Opportunity or Caution

There are times when investors should be more aggressive and times to be more conservative. History clearly shows that most investors mistime their aggression. They are scared to invest when the opportunities are greatest and eager to invest as the opportunities dwindle.

Investors have been overly cautious during most of the bull market, and worried more about preserving capital than searching for opportunities to grow. Individuals invested for “safe” fixed-income instead of stocks, and institutions underweighted publicly traded stocks for more expensive absolute return strategies.

The bull market is now more than 10 years old, and investors are finally coming out of their defensive shells. Their typical metamorphosis from bears to bulls once again seems ill timed. Rather than pushing money heavily into stocks, now is the time to have realistic expectations for stock returns take a more defensive approach.

Since the end of 2016, investor and Wall Street sentiment data show that the trend is towards overweighting stocks over bonds. In fact, investors are more bullish today than at any time in the past 8 years. Looking back over the past 30+ years, Wall Street recommended underweighting equities during the current bull market in the same way during the bull markets of the 1980s and 1990s. The only time the Street recommended overweighting equities was during and immediately after the Technology bubble of the late‘90s and early 2000s. US equities underperformed versus average returns during the following decade.

Research is showing that profit cycles are more influential to stock performance than are economic cycles. The US profits cycle is poised to significantly decelerate in 2019. Under generally accepted accounting principles, 2018 S&P 500 profits growth exceeded 20%. Now, analysts like Richard Bernstein are forecasting profit growth for 2019 will slow to between 0-5%. The risk of a full-blown profit recession could increase toward the end of the year.

History shows that it is generally beneficial for investors to rebalance their portfolios to their target stock allocation rather than taking on more risk during periods when profits decelerate. Riskier strategies tend to perform better when profits accelerate.

One should also be aware that liquidity is starting to dry up. The flat/inverted US yield curve reflects that the credit markets are starting to get more conservative. Perhaps more important, bank lending standards now appear to be tightening.

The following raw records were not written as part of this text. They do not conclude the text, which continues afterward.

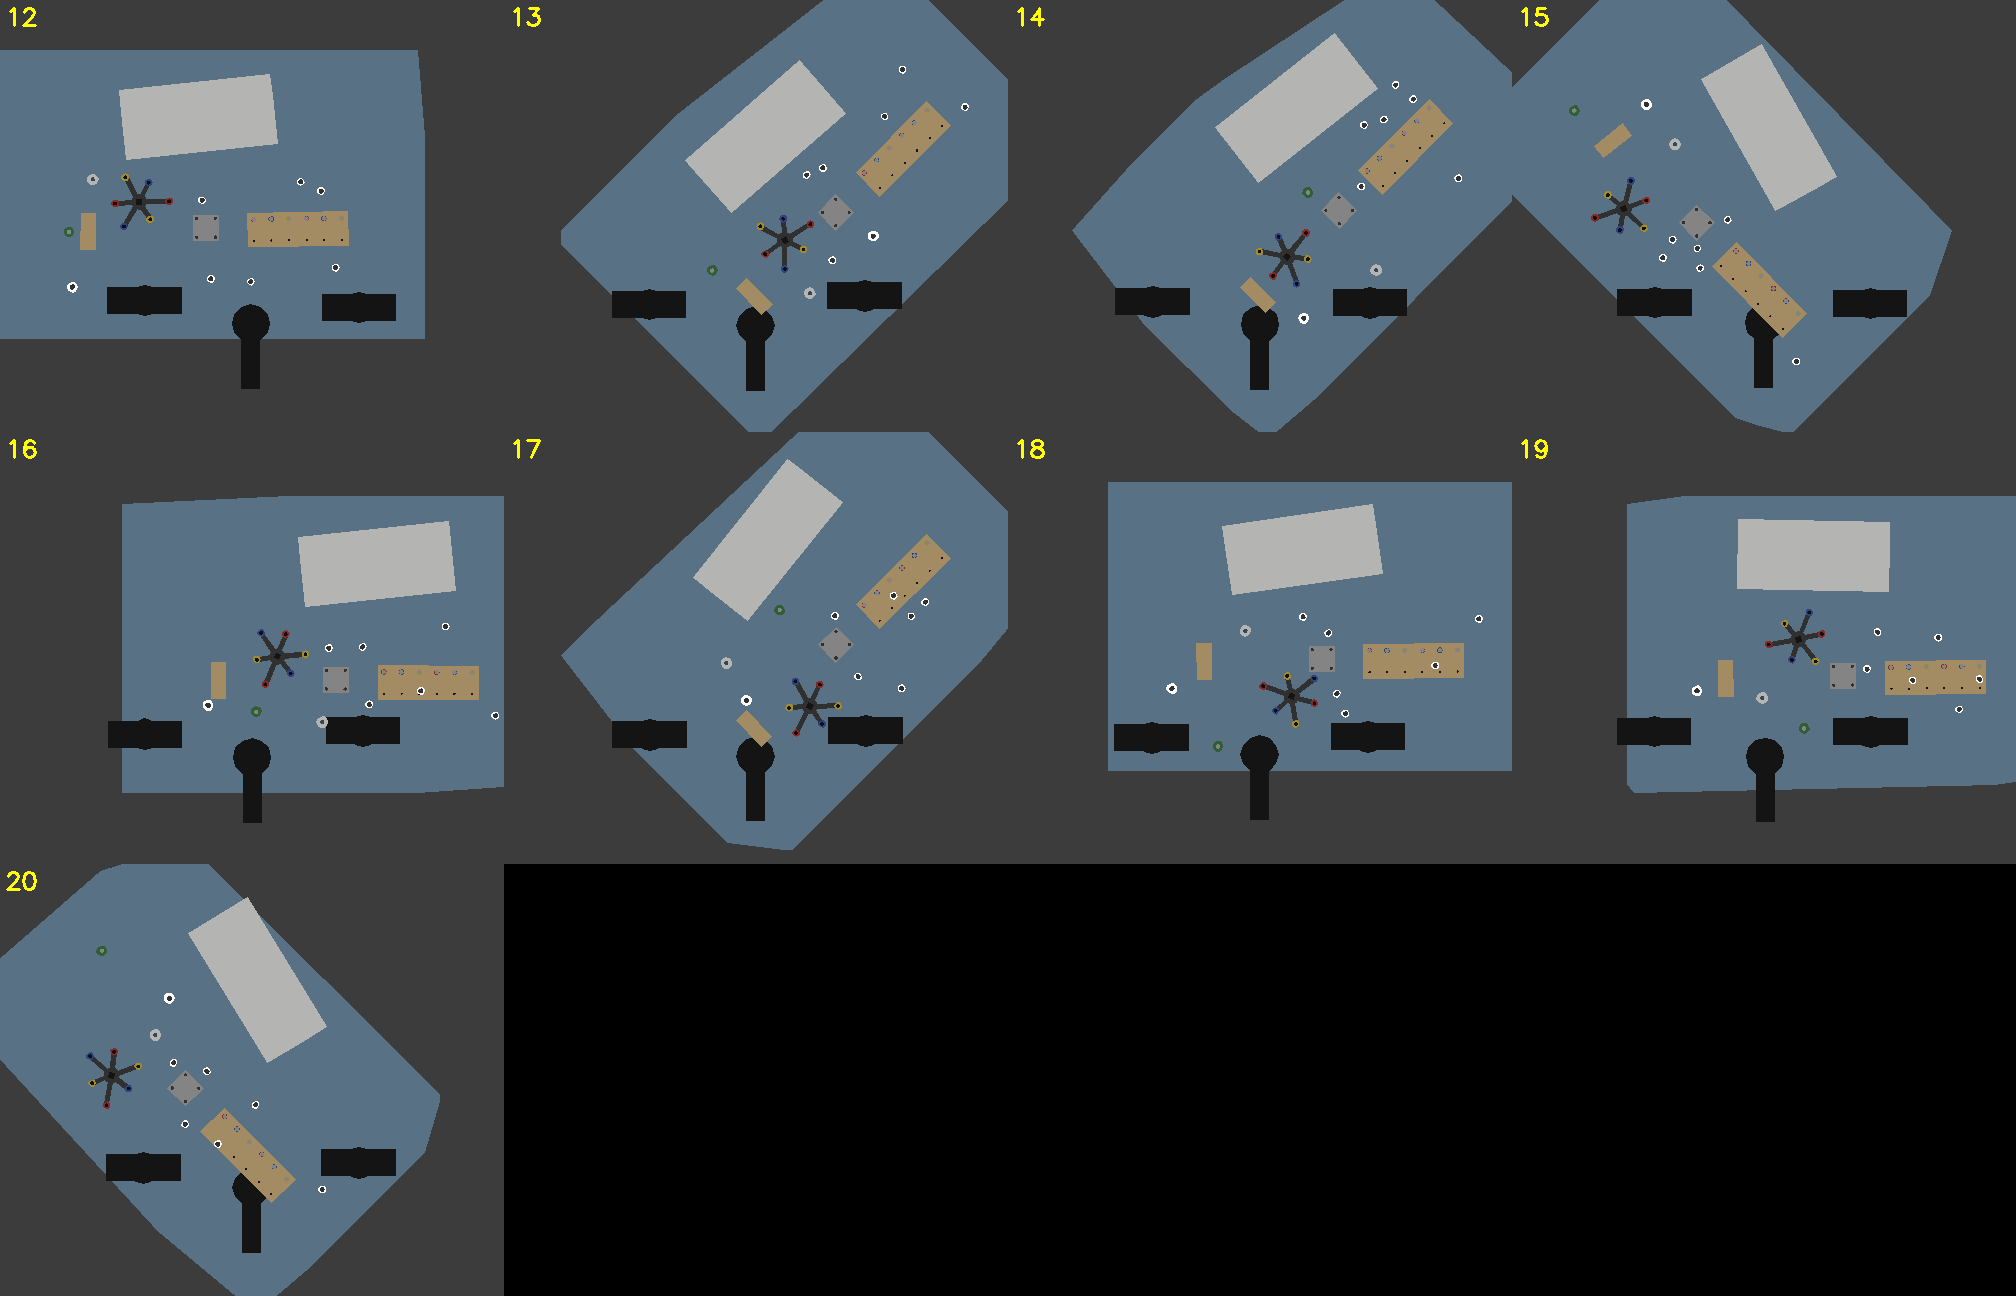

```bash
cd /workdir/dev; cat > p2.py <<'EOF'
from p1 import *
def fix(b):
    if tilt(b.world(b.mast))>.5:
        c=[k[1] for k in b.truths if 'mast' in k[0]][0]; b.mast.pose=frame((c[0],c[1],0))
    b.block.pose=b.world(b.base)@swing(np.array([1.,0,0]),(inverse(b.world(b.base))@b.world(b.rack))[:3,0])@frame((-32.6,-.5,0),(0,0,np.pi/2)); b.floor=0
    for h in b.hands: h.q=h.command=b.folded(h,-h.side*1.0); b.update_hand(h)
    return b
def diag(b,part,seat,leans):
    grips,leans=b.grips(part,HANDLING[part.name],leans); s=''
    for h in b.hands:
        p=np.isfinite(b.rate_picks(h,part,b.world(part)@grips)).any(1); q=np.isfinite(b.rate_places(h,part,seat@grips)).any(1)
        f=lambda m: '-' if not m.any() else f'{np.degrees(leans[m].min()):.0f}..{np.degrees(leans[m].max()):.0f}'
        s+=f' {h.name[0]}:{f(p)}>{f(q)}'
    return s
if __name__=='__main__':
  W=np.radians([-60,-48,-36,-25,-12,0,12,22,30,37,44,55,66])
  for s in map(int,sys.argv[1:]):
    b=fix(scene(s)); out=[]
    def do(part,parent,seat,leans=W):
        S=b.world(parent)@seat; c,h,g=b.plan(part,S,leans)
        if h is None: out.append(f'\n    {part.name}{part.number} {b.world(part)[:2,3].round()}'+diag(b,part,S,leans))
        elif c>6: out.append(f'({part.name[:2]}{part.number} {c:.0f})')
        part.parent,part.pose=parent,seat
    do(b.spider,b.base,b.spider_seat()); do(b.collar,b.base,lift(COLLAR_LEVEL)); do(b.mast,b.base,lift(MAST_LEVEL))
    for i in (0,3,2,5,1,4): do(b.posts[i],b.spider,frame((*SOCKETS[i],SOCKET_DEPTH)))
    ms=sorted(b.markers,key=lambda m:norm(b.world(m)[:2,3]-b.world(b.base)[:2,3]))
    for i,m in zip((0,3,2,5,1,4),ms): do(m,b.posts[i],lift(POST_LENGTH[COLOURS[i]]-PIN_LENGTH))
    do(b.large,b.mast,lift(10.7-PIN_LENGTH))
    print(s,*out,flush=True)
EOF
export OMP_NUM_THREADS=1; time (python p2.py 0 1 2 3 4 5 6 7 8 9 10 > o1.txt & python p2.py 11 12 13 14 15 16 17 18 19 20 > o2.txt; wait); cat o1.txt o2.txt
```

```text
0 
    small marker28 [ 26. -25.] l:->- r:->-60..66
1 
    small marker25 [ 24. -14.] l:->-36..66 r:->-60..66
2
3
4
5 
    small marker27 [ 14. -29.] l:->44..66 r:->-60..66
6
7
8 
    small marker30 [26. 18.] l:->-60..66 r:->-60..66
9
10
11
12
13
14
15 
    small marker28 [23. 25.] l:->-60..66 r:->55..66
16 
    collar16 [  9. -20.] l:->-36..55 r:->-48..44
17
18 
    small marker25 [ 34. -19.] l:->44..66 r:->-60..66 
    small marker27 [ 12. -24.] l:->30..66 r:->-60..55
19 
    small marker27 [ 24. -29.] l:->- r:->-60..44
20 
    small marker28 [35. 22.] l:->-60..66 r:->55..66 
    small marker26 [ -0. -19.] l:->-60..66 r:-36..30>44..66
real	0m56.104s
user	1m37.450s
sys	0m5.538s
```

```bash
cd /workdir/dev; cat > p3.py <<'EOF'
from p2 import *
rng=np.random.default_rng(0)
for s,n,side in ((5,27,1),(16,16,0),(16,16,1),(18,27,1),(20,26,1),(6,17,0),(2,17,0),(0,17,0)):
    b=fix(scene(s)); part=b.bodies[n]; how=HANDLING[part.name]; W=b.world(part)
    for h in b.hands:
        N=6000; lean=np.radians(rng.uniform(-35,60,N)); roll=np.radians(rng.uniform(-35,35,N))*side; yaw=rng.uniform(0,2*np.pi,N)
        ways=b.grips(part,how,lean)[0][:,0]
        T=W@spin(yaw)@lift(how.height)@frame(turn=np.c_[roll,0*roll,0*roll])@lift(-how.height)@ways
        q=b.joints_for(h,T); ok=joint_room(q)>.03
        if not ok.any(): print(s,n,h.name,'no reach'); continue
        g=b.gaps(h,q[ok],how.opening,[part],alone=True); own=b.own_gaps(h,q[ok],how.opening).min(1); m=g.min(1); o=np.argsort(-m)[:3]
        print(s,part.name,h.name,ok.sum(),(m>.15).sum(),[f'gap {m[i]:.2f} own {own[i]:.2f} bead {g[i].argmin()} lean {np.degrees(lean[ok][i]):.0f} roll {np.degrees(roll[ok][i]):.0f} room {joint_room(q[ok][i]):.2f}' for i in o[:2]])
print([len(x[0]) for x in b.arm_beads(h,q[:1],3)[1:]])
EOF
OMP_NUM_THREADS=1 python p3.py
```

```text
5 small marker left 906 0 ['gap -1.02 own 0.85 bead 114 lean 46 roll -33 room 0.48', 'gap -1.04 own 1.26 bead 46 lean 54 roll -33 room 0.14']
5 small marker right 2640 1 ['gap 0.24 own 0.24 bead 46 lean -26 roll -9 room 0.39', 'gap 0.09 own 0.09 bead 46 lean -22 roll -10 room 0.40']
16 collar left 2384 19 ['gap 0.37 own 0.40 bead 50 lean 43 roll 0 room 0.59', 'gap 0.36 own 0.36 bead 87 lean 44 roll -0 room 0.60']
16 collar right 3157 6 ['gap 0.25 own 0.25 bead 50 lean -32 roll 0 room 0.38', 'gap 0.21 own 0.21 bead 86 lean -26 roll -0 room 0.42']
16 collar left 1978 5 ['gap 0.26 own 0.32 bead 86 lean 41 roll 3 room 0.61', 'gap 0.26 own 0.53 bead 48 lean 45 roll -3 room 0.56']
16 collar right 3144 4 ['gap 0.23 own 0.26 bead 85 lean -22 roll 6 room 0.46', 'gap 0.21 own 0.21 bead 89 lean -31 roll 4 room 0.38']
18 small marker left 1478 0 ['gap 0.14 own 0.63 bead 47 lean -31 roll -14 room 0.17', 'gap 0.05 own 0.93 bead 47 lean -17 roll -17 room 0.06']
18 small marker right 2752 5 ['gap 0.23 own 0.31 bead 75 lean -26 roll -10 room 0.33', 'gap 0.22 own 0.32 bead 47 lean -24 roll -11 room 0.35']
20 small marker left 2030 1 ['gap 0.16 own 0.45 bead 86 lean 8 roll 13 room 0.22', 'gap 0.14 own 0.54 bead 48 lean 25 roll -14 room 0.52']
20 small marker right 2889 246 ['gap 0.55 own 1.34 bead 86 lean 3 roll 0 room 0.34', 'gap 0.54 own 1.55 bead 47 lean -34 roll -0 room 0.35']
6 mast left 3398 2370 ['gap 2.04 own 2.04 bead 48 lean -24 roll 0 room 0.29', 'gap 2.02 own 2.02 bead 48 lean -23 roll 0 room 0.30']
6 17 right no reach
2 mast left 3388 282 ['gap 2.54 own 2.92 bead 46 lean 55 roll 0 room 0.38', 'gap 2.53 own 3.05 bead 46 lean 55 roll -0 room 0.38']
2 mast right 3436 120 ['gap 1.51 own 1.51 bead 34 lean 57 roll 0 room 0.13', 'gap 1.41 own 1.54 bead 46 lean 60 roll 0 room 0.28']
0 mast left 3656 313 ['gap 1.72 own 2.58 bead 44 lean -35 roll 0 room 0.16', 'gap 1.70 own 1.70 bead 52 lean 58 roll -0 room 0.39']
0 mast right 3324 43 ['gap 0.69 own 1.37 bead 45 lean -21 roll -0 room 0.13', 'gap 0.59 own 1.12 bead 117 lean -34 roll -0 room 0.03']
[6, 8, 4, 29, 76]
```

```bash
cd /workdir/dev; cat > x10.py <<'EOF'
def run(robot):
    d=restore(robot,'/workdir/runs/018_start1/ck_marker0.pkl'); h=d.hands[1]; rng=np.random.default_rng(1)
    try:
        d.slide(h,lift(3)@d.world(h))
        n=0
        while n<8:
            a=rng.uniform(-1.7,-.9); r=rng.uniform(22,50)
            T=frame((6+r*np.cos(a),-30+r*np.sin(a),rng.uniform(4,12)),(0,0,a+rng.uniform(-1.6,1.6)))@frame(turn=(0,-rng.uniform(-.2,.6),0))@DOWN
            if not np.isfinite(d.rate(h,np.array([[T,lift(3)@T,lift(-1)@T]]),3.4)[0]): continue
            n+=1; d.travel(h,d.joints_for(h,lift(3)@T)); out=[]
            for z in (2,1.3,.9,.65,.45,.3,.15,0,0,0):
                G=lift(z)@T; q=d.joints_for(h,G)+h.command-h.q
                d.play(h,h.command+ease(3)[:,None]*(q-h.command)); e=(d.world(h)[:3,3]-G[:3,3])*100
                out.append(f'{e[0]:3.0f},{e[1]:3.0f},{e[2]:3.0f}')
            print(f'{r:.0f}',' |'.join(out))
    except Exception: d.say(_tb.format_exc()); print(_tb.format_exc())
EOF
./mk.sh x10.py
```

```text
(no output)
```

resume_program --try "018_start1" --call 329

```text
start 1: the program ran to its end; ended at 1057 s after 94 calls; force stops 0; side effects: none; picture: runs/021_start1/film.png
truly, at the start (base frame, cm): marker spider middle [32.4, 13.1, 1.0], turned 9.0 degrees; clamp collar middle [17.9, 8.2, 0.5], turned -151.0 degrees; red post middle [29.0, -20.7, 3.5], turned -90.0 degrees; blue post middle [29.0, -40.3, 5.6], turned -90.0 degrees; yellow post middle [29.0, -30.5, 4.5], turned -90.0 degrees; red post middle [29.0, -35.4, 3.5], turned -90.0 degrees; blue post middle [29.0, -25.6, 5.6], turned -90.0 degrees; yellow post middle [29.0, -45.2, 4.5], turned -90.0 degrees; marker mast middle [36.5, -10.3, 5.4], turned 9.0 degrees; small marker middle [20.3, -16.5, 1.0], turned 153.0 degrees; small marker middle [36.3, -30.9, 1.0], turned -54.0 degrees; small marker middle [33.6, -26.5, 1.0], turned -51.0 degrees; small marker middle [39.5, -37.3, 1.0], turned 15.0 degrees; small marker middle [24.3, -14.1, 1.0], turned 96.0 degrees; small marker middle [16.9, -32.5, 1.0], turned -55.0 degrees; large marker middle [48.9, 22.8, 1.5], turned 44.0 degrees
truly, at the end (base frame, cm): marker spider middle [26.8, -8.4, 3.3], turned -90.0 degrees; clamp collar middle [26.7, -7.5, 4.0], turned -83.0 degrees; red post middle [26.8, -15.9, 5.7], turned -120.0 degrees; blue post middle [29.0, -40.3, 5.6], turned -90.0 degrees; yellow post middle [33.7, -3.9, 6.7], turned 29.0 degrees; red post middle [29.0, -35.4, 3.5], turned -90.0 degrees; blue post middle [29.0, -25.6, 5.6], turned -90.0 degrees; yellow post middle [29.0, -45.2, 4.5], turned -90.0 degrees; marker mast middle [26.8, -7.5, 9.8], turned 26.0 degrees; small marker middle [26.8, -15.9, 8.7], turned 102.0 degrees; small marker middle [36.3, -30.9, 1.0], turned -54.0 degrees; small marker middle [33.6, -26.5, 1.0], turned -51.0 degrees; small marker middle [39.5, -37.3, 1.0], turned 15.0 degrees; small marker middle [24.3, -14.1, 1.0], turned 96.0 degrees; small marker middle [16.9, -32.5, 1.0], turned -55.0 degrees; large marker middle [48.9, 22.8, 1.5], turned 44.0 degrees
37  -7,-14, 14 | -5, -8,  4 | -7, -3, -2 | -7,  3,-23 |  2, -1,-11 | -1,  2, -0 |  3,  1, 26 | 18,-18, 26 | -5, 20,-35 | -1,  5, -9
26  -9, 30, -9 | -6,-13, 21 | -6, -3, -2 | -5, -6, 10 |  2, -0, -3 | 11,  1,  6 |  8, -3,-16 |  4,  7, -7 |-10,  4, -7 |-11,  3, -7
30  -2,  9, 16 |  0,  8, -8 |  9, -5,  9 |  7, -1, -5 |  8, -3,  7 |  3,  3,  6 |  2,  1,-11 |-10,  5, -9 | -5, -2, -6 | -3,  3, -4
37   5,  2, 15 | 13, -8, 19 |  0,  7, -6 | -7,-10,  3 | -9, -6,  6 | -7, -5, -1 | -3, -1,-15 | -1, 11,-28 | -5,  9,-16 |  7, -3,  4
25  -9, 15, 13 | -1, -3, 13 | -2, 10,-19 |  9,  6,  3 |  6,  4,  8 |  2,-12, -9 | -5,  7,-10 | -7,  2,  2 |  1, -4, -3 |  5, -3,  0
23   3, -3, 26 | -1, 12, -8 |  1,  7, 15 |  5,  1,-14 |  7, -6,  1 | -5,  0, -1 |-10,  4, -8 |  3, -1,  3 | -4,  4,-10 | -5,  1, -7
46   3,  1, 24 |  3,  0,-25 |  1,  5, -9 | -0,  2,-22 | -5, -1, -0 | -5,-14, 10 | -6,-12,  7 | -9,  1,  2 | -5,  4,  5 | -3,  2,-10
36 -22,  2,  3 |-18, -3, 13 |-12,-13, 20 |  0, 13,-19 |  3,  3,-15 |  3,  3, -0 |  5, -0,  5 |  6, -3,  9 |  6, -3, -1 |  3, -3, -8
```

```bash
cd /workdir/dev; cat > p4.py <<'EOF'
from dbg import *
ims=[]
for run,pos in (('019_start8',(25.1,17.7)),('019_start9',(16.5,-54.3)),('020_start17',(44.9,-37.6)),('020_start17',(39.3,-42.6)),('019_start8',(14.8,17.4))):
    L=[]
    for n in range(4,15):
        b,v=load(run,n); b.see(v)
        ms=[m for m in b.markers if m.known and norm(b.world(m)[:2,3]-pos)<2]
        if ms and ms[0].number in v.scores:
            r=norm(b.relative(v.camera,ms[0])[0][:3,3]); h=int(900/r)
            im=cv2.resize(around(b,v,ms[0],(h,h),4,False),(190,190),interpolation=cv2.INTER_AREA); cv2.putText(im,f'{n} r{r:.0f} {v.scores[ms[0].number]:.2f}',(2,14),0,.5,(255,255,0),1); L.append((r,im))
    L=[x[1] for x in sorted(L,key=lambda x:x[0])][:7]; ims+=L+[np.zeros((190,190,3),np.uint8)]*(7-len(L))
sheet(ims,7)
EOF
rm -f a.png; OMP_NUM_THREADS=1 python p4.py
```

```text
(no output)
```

The Federal Reserves survey of senior bank lending officers shows that more lending officers are telling the Fed they are tightening rather than easing lending standards. This is the first time banks are tightening lending standards in roughly 3 years. The flat/inverted yield curve and tighter lending standards may be signaling that investors should be calming down rather than becoming more enthusiastic and taking more risk in their portfolios.

Investors are always the most bullish in the final stages of a bull market, and then subsequently regret their aggressive imprudence. The combination of decelerating corporate profits, liquidity that’s starting to dry up, and investors’ incremental bullishness is starting to signal that we should shift to a more cautious stance. No one knows when a significant and prolonged downturn may occur but it is usually better to be a little early in taking a more cautious approach to investing.